ONS ativa plano inédito para cortar excesso de energia no sistema elétrico nacional

O Operador Nacional do Sistema Elétrico implementou pela primeira vez uma medida de emergência para gerenciar o excedente de produção de energia no país.

Redação Giro Engenharia· atualizado em 08 de junho de 2026
ONS ativa plano inédito para cortar excesso de energia no sistema elétrico nacional

O Operador Nacional do Sistema Elétrico (ONS) acionou, pela primeira vez em sua história, um plano emergencial para controlar o excedente de geração de energia no Brasil. A medida, inédita, visa a equilibrar a oferta e a demanda no sistema elétrico nacional, frente a uma produção superior à necessidade de consumo.

Esta ativação representa um marco na gestão da rede elétrica do país, sinalizando um cenário atípico de sobrecarga de oferta. Historicamente, os planos emergenciais do ONS foram desenhados para lidar com a escassez de energia, como em períodos de seca ou falhas significativas na infraestrutura de transmissão.

A decisão de reduzir a geração ocorre quando o volume de energia produzida excede a capacidade de consumo e de armazenamento, colocando em risco a estabilidade da rede. O ONS atua para evitar sobrecargas que poderiam levar a interrupções ou danos aos equipamentos.

O sistema elétrico brasileiro, de grande porte e complexidade, exige constante monitoramento e ajustes para manter a segurança operacional. O gerenciamento de excedentes de energia é tão crítico quanto o de déficits, demandando ações coordenadas para preservar a integridade da infraestrutura.

Para profissionais da engenharia e gestores de infraestrutura, este evento destaca a crescente necessidade de flexibilidade no planejamento e operação de sistemas de energia. Projetos futuros podem precisar incorporar maior capacidade de resposta a cenários de excesso, além dos tradicionais desafios de suprimento.

A ocorrência inusitada pode influenciar decisões sobre a expansão de parques geradores, especialmente aqueles com menor capacidade de modulação, como algumas fontes renováveis intermitentes. A integração de novas tecnologias de armazenamento e o aprimoramento da transmissão tornam-se ainda mais relevantes.

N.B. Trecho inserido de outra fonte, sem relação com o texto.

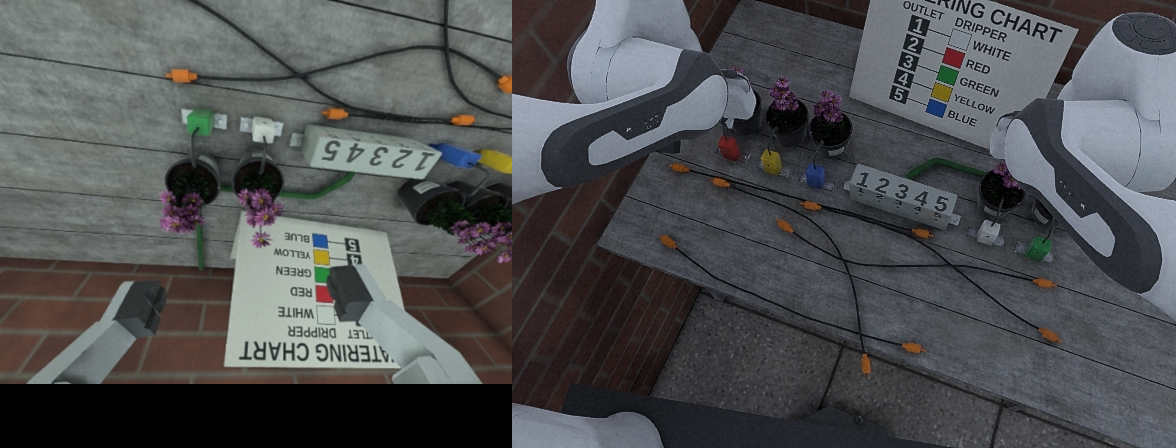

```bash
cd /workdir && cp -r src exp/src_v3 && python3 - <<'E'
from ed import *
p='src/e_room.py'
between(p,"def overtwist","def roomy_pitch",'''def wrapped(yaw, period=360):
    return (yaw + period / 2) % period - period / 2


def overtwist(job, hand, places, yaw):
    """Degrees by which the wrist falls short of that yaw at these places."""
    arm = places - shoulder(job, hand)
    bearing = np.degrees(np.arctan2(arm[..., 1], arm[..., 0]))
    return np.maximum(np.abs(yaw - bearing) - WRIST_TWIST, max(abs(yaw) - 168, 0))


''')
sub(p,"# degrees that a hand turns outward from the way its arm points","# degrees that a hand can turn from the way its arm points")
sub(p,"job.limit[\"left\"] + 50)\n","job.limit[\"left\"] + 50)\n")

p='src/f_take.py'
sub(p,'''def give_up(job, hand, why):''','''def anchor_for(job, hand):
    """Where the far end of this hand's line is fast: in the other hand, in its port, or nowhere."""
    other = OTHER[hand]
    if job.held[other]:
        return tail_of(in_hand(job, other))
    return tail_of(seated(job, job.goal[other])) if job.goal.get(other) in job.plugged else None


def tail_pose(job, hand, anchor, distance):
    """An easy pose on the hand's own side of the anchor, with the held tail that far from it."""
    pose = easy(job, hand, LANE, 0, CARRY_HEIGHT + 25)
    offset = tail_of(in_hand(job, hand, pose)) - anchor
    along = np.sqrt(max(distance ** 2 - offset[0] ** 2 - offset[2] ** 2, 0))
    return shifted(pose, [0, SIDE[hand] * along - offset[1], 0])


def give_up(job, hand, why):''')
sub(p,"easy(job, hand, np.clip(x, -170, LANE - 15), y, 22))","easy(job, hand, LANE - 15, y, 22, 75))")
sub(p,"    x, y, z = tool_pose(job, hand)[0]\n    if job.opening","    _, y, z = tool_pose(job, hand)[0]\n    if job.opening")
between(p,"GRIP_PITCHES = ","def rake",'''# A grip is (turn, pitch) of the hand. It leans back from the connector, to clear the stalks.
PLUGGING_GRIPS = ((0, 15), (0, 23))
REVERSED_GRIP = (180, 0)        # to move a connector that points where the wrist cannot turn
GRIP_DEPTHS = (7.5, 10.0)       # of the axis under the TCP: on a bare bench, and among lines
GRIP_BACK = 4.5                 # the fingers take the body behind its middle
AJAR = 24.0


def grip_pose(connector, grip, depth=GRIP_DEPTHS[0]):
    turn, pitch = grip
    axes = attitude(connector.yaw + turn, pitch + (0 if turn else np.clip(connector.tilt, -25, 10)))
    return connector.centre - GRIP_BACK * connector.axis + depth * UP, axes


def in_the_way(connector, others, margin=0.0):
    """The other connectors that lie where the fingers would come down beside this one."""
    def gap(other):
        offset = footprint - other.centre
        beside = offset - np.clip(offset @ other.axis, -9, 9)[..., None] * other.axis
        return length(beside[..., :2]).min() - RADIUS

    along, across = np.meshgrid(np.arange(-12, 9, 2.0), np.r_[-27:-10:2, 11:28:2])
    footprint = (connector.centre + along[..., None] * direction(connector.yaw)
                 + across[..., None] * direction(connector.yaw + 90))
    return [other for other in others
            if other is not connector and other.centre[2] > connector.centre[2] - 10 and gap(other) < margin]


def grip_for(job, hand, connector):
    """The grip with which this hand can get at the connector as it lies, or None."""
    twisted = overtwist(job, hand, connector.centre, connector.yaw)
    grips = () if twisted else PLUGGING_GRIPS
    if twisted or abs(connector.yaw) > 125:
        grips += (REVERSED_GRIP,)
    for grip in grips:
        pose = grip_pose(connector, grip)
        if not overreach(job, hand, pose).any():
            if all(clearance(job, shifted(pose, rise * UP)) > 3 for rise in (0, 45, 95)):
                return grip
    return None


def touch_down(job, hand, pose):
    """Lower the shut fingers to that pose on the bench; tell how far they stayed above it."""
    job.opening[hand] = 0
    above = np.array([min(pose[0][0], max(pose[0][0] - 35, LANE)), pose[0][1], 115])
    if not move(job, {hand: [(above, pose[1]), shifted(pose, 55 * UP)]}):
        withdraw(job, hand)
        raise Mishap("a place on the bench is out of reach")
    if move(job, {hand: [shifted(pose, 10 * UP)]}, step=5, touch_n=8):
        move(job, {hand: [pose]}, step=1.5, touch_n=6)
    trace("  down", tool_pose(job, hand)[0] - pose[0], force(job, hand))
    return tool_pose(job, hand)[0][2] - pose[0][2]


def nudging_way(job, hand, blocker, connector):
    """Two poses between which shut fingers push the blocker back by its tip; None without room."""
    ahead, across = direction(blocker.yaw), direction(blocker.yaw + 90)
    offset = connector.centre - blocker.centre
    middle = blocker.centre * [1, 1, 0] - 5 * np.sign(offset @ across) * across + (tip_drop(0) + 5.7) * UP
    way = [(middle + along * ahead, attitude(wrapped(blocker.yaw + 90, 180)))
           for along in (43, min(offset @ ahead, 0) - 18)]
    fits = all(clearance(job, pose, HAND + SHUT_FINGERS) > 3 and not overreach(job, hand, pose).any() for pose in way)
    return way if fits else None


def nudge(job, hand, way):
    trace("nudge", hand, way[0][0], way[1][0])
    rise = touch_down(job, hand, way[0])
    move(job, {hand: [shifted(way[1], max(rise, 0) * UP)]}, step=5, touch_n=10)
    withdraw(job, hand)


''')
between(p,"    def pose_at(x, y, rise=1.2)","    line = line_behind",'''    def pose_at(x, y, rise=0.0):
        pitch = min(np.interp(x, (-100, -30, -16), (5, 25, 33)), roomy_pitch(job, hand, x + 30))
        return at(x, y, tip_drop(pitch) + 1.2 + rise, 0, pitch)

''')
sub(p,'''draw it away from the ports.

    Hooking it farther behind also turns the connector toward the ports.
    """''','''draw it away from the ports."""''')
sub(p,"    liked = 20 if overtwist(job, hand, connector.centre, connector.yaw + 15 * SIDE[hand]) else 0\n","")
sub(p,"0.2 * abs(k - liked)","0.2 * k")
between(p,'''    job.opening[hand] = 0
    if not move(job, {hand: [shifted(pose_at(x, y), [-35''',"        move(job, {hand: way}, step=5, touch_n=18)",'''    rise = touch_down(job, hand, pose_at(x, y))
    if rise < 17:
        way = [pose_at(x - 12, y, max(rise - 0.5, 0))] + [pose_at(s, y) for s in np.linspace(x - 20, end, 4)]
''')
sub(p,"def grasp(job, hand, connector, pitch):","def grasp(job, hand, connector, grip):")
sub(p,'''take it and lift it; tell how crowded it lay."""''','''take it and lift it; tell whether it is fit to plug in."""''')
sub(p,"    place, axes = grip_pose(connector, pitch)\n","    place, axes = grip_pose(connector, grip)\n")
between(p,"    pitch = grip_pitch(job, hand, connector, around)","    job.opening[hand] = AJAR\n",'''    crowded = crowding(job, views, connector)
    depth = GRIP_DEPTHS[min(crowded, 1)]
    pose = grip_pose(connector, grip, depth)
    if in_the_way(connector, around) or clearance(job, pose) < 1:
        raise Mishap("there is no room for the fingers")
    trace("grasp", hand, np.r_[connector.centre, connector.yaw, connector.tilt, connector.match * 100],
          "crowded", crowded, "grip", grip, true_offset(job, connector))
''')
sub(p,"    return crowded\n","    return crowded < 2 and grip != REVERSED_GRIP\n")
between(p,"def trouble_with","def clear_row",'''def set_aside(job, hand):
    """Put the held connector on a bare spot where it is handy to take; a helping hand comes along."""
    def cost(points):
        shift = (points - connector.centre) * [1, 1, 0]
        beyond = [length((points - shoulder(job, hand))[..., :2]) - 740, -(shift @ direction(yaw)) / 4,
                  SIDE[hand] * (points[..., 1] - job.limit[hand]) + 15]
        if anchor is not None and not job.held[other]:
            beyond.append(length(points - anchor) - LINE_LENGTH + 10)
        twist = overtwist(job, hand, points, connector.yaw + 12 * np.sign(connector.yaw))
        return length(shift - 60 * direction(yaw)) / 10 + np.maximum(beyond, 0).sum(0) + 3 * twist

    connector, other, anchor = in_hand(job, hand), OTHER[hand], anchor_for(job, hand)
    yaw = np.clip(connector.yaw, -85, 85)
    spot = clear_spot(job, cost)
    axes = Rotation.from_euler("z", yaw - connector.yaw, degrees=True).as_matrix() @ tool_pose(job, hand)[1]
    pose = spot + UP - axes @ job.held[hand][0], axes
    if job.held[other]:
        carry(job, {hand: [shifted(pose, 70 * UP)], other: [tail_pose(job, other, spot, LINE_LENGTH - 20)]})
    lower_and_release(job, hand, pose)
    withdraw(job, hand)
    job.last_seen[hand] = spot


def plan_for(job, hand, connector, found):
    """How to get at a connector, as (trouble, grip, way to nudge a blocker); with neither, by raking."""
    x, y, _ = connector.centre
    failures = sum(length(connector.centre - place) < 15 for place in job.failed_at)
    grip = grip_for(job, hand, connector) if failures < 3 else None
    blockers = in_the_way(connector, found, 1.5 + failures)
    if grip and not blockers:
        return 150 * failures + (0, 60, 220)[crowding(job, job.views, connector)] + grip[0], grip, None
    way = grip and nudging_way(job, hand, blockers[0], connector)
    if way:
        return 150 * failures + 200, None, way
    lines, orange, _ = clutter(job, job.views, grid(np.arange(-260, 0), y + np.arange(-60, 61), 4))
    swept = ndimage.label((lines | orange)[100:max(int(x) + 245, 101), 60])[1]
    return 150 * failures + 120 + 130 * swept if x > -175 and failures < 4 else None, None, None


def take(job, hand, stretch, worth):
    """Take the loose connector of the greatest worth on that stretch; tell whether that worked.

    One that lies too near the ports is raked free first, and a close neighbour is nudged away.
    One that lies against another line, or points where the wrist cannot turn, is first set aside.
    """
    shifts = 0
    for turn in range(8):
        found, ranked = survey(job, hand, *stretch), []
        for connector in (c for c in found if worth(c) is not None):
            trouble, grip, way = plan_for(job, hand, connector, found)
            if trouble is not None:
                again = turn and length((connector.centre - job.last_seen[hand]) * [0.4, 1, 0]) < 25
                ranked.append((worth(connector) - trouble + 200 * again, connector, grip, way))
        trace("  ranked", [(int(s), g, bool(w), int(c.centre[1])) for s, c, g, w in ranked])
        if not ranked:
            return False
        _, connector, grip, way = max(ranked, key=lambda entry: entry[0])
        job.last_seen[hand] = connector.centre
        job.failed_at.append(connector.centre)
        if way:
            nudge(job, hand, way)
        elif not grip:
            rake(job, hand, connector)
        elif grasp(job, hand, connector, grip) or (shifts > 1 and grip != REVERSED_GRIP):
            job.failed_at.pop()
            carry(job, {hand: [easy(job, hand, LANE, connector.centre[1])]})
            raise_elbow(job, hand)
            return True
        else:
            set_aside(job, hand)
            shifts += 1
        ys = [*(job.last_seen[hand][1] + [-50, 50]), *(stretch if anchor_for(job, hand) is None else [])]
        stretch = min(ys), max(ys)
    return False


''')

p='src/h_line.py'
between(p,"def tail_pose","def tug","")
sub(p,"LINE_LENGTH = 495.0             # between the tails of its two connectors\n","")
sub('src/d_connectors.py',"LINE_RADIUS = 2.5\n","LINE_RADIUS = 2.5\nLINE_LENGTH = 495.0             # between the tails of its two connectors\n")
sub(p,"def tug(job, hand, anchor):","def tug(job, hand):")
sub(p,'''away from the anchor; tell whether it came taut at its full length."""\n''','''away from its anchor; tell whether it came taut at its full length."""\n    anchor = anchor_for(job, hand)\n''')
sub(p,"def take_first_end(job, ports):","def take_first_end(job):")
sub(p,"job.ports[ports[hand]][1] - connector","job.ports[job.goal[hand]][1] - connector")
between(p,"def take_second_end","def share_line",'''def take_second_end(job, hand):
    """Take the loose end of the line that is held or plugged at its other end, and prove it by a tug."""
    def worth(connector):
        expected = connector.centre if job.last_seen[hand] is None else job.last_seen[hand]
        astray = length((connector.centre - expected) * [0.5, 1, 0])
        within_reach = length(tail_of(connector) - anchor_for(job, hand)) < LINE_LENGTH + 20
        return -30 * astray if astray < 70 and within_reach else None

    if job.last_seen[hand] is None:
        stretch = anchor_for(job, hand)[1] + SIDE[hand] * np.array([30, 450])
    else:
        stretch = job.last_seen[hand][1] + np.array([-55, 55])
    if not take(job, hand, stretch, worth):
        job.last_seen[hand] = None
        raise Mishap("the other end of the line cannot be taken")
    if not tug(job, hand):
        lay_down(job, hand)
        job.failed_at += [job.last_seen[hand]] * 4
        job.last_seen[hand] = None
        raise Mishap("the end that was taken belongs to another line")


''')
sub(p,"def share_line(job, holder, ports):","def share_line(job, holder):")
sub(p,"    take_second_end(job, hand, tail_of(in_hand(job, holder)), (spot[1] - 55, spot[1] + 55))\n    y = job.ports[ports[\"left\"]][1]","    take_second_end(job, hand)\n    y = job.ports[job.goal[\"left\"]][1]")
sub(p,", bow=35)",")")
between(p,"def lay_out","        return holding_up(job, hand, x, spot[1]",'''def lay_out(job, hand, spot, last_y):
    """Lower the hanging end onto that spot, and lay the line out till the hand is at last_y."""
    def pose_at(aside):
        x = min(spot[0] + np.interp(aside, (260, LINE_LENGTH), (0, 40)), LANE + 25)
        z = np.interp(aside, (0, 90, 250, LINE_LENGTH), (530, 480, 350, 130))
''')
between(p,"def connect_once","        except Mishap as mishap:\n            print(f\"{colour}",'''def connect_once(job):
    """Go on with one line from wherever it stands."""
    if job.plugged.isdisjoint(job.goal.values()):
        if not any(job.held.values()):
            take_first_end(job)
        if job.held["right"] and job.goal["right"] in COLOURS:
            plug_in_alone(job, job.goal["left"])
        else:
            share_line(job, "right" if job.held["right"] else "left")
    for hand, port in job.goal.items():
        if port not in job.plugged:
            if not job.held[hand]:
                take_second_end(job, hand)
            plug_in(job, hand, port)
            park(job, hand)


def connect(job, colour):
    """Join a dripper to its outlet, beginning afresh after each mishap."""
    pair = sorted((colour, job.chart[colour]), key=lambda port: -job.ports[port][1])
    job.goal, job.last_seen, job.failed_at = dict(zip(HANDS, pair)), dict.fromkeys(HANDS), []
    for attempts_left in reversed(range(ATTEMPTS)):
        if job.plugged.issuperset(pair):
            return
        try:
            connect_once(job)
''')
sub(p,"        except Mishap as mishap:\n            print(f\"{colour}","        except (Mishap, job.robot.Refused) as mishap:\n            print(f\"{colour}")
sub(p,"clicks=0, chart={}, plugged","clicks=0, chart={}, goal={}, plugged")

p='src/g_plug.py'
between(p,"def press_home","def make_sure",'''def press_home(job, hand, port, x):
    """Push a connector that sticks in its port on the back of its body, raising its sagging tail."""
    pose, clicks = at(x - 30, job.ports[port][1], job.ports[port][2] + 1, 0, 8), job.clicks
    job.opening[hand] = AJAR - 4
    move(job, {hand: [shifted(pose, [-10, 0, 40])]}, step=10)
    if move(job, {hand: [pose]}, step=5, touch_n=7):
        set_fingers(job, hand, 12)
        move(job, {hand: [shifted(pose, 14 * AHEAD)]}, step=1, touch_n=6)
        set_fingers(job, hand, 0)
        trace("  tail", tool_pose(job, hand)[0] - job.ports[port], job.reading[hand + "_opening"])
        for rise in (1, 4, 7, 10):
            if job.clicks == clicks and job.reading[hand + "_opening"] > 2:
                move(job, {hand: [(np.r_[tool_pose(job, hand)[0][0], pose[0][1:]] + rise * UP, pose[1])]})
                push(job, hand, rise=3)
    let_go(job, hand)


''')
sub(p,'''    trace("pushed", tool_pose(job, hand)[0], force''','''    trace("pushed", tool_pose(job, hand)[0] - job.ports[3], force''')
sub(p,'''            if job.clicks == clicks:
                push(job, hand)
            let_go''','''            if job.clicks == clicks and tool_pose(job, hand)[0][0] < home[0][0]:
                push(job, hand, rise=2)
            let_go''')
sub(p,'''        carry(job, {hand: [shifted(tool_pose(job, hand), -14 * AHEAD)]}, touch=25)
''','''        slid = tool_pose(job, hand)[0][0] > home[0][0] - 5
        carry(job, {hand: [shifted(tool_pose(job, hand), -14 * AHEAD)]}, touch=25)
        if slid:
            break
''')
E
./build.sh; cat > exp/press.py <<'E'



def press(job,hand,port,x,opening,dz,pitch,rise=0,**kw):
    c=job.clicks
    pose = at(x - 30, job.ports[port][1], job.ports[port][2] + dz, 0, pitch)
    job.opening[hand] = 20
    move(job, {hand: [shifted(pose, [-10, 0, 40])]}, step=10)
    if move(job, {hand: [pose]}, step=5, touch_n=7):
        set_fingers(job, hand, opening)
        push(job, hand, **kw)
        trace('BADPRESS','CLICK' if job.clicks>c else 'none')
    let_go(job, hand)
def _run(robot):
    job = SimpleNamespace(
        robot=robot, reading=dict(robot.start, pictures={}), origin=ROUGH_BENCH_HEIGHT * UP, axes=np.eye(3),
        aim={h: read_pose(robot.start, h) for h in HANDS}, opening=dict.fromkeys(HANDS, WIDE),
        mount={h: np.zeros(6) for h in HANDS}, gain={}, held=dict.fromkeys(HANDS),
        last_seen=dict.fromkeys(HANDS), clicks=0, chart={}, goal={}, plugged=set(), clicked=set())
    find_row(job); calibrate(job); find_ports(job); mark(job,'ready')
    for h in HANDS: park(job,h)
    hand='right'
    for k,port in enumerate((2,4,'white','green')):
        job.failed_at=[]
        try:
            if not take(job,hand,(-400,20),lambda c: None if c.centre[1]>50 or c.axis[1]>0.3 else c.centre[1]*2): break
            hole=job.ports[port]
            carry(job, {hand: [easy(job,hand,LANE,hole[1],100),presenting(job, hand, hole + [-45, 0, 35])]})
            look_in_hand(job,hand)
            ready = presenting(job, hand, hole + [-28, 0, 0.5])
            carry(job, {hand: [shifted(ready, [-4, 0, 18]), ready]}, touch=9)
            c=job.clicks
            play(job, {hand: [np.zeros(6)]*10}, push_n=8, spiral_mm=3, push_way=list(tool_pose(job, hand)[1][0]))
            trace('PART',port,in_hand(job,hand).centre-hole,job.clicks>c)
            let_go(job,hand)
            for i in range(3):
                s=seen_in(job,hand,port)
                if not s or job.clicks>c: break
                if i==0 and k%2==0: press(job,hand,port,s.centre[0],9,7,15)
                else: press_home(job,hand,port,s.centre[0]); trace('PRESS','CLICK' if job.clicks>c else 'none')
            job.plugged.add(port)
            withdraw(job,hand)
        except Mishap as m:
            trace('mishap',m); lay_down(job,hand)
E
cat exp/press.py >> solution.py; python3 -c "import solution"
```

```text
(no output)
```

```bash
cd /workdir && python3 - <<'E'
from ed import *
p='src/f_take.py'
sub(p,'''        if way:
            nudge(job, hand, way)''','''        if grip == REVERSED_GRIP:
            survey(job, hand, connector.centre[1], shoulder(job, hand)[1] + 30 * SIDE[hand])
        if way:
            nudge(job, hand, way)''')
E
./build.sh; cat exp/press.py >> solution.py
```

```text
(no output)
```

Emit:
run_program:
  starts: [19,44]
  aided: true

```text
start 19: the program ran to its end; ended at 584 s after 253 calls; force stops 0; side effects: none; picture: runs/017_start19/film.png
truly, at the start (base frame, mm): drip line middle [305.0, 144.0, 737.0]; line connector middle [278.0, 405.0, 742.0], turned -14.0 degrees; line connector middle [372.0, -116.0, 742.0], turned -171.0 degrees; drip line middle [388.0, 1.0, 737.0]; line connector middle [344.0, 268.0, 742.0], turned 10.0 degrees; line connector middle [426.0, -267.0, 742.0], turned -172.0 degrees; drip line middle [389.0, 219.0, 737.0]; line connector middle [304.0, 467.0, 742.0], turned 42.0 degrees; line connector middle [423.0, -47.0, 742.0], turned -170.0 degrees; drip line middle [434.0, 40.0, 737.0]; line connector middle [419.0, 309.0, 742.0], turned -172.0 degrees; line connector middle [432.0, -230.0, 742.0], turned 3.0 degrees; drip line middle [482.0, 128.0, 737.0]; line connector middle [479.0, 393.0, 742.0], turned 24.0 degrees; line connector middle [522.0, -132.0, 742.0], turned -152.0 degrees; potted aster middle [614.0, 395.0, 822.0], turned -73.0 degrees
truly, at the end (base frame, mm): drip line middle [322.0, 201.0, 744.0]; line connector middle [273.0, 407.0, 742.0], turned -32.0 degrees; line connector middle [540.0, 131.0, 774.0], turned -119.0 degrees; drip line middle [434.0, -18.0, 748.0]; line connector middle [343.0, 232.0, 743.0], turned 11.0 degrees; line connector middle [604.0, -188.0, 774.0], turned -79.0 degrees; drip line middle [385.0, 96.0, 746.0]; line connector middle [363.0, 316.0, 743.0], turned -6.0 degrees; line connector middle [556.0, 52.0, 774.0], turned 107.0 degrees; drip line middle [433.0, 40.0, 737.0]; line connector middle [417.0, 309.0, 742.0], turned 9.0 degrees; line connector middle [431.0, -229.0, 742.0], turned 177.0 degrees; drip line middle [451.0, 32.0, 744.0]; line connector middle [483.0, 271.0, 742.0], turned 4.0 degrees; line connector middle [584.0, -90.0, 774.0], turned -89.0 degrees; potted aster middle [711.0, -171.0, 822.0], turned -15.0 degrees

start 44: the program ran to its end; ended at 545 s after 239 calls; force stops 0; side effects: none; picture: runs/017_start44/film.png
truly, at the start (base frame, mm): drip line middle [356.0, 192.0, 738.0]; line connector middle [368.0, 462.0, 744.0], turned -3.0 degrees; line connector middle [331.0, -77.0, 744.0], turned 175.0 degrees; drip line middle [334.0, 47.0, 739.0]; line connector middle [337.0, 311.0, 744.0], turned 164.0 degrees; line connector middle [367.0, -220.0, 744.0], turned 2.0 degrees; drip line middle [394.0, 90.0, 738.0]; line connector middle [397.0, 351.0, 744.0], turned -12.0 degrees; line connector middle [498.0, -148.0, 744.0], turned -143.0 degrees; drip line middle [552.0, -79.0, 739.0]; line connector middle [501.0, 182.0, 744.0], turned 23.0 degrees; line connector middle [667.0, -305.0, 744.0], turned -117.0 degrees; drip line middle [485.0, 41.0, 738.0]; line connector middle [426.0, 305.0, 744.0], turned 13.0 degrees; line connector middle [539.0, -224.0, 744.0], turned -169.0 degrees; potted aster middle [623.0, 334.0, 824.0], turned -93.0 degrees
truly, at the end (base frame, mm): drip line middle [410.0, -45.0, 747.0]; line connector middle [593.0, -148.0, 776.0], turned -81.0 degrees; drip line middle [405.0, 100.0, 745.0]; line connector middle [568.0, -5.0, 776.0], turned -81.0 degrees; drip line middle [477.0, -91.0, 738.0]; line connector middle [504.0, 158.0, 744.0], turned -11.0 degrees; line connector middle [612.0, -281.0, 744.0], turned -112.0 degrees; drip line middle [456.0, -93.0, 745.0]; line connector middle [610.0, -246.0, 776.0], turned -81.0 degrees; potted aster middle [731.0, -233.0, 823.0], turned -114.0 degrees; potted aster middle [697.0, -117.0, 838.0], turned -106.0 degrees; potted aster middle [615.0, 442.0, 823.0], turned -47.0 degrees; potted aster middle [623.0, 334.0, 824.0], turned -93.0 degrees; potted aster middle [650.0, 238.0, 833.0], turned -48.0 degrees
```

Este cenário impõe uma reflexão sobre as estratégias de investimento e as políticas regulatórias do setor. Engenheiros envolvidos em projetos de geração e transmissão precisarão considerar a resiliência do sistema a flutuações extremas, tanto de baixa quanto de alta demanda.

A capacidade de resposta do ONS a esta situação emergencial demonstra a robustez da operação, mas também aponta para desafios futuros na gestão de um mix energético cada vez mais diversificado e sujeito a variações.

Com informações de O TEMPO.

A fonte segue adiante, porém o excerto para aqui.